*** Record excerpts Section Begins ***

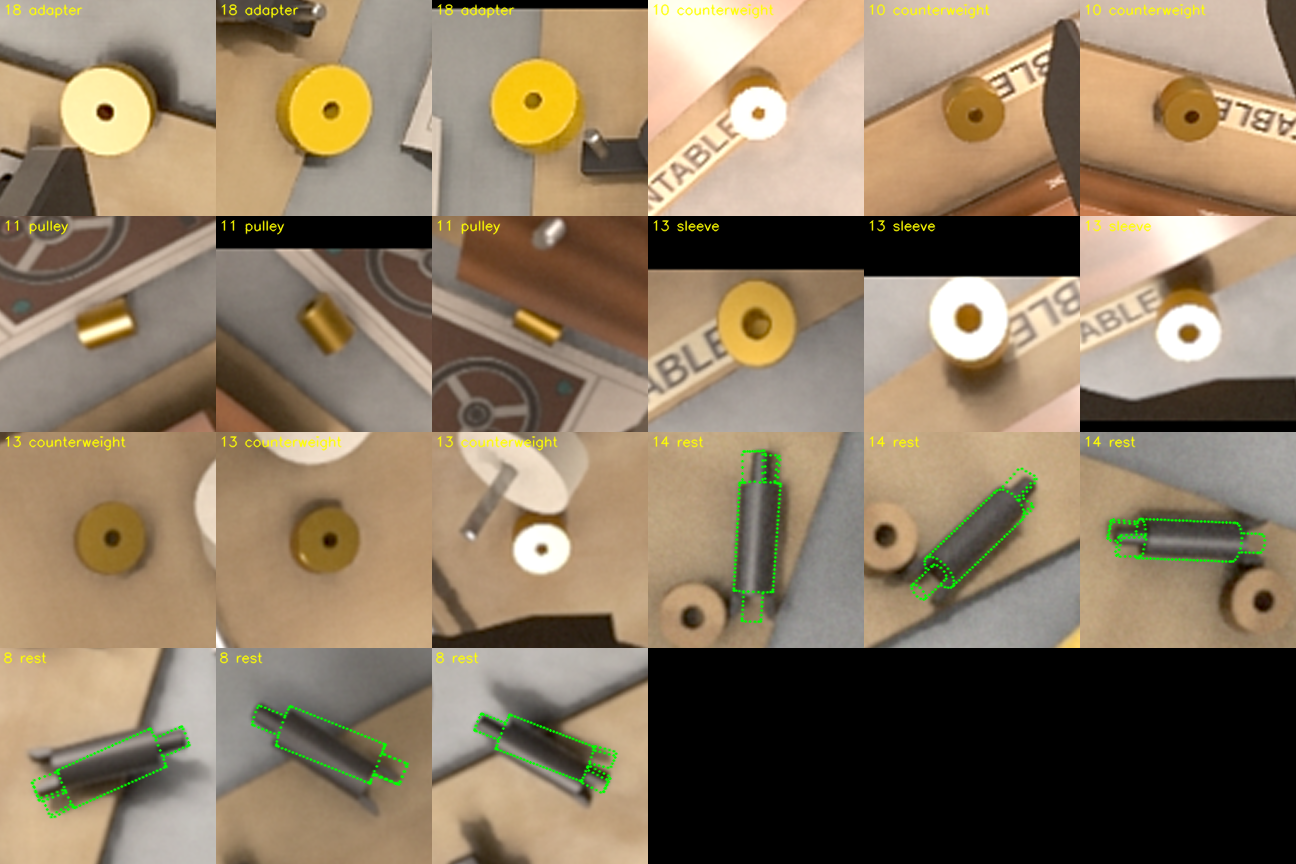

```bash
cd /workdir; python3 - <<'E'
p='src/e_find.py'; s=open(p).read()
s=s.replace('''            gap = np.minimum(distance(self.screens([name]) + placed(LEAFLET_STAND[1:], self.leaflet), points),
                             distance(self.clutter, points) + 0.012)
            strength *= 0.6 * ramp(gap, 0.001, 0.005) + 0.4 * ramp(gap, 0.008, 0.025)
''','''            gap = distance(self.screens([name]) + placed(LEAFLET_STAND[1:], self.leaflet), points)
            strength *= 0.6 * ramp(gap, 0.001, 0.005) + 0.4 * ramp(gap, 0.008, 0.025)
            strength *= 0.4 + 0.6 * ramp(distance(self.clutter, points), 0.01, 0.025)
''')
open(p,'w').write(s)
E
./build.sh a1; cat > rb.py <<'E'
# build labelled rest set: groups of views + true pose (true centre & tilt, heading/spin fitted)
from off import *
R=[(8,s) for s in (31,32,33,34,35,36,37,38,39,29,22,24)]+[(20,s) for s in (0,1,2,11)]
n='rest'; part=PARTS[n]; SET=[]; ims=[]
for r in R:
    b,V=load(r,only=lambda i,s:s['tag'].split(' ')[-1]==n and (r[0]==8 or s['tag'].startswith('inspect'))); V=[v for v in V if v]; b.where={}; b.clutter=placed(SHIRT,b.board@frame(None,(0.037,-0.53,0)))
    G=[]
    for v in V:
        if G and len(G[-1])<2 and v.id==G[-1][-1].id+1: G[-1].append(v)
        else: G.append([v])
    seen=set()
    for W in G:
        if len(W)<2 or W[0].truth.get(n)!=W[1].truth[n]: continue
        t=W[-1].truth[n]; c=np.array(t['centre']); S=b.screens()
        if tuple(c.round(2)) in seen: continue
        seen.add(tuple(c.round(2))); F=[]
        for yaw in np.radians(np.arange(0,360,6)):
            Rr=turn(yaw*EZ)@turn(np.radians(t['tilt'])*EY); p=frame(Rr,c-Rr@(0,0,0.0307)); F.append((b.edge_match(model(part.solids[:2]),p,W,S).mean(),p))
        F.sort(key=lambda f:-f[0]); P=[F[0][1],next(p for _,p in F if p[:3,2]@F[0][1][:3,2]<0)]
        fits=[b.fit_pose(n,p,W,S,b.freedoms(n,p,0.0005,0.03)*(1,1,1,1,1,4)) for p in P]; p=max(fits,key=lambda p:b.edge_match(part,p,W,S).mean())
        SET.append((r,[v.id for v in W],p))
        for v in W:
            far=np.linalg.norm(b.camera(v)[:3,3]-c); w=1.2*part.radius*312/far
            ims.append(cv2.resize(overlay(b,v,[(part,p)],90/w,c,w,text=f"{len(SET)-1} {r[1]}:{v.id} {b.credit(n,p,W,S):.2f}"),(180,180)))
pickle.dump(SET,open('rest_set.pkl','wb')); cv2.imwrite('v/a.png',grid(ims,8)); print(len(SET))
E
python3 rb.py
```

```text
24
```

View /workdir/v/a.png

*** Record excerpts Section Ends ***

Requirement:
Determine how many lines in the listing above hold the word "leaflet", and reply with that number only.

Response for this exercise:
2